Qual è la tua specifica bravura giornalistica?
«Credo di essere stato chiaro, credibile e, nei limiti del possibile, onesto. Aggiungo: mai si troverà traccia di un intervento politico in mio favore perché avessi un incarico».
L’eccellenza di Indro?
«La perfezione della lingua e la chiarezza dei concetti. Poteva essere smentito facilmente perché si capiva cosa diceva».
Un episodio che, secondo te, possa caratterarlo?
«Una battuta che ne sintetizza raffinatezza e indulgenza. Ci giunse, per recensirlo, il saggio di uno stimato collega. “Che ne facciamo?”, chiesi. Montanelli, che i libri li capiva a fiuto, lesse qua e là. Aggrottò la fronte e disse: “Il libro non vale niente. Se ne può anche parlare bene”».
Quale giornalista gli affiancheresti per grandezza?
«Nessuno come scrittore: è un fuoriclasse irraggiungibile. Ma il giornalismo è fatto di tante cose. In altro, molti sono più bravi di lui. Per esempio, Enzo Biagi, nell’organizzare l’azienda Biagi – ossia nello sfruttare la propria opera – è ineguagliato».
Montanelli sbatté la porta del Giornale quando il Cav si candidò. Ebbe ragione?
«Fece questo ragionamento: con la tua entrata in politica, se scrivo bene di te sarò un servo; se scrivo male, un ingrato. Impeccabile. Sbagliò invece ad andare via d’ impeto, fondando la Voce e abbracciando un antiberlusconismo feroce. I suoi lettori non capirono».
Fu ingiusto verso il Cav?
«Berlusconi lo adorava e ha continuato ad amarlo. Meglio se Indro fosse andato subito al Corriere come poi ha fatto».
Com’è cambiato il Giornale senza Montanelli?
«Indro era uomo di fioretto. Oggi, si è passati alle mazze ferrate. Il vecchio Giornale era fatto di persone anziane, ma era giocoso. Uno di noi, Angelo Conigliaro, disse una volta a Montanelli: “Grazie Indro. Ci hai regalato una seconda vecchiaia”».
Avere per proprietario un capo partito è giornalisticamente micidiale.
«Imbarazzante e fonte di limitazioni fortissime. Indro ammirava il talento mentre oggi si nega ogni talento all’avversario».
Che intendi?
«Io, per esempio, apprezzo Francesco Merlo. Che sia di Repubblica non mi impedisce di leggerlo con interesse. Ai colleghi di ogni sponda non rimprovero tanto la faziosità quanto di scrivere cose che non pensano solo perché fanno parte di uno schieramento».

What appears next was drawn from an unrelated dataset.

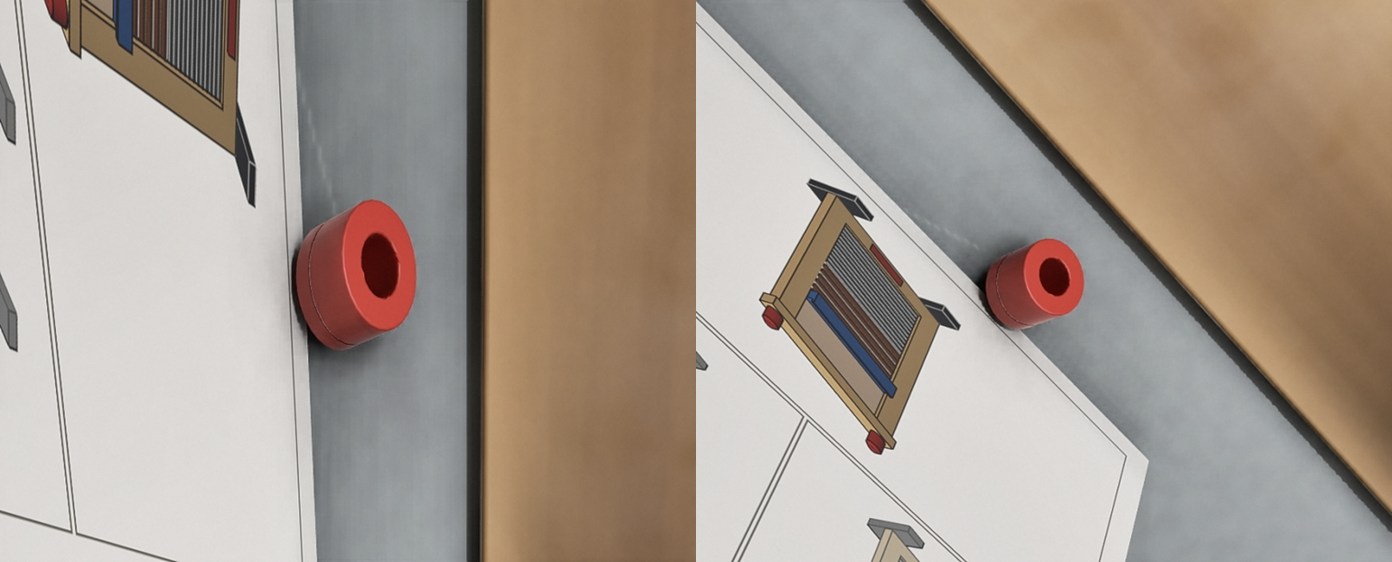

Chi scrive sui giornali di destra è un paria.
«Mentre il più scatenato e imbecille di sinistra può diventare direttore di giornale. Triste realtà».
Montanelli al Giornale avrebbe evitato la deriva o sarebbe stato travolto pure lui?
«Sarebbe stato travolto. Lo era già stato. Negli anni di piombo, Camilla Cederna diceva di lui: “Ha la nuca fascista”. L’aveva piatta e lei faceva la lombrosiana a buon mercato».
A parte Indro, l’uomo più significativo del Giornale?
«Vittorio Feltri che ne ha raccolto la difficile eredità. Feltri ha un pregio: non si libera mai della sua indipendenza».
Dopo lunga frequentazione dell’aldiquà, sei curioso dell’aldilà?
«Non sono credente. Sarei felice di pensare che me ne vado a vedere i miei cari, mia moglie, mia madre. Ma non riesco a crederci».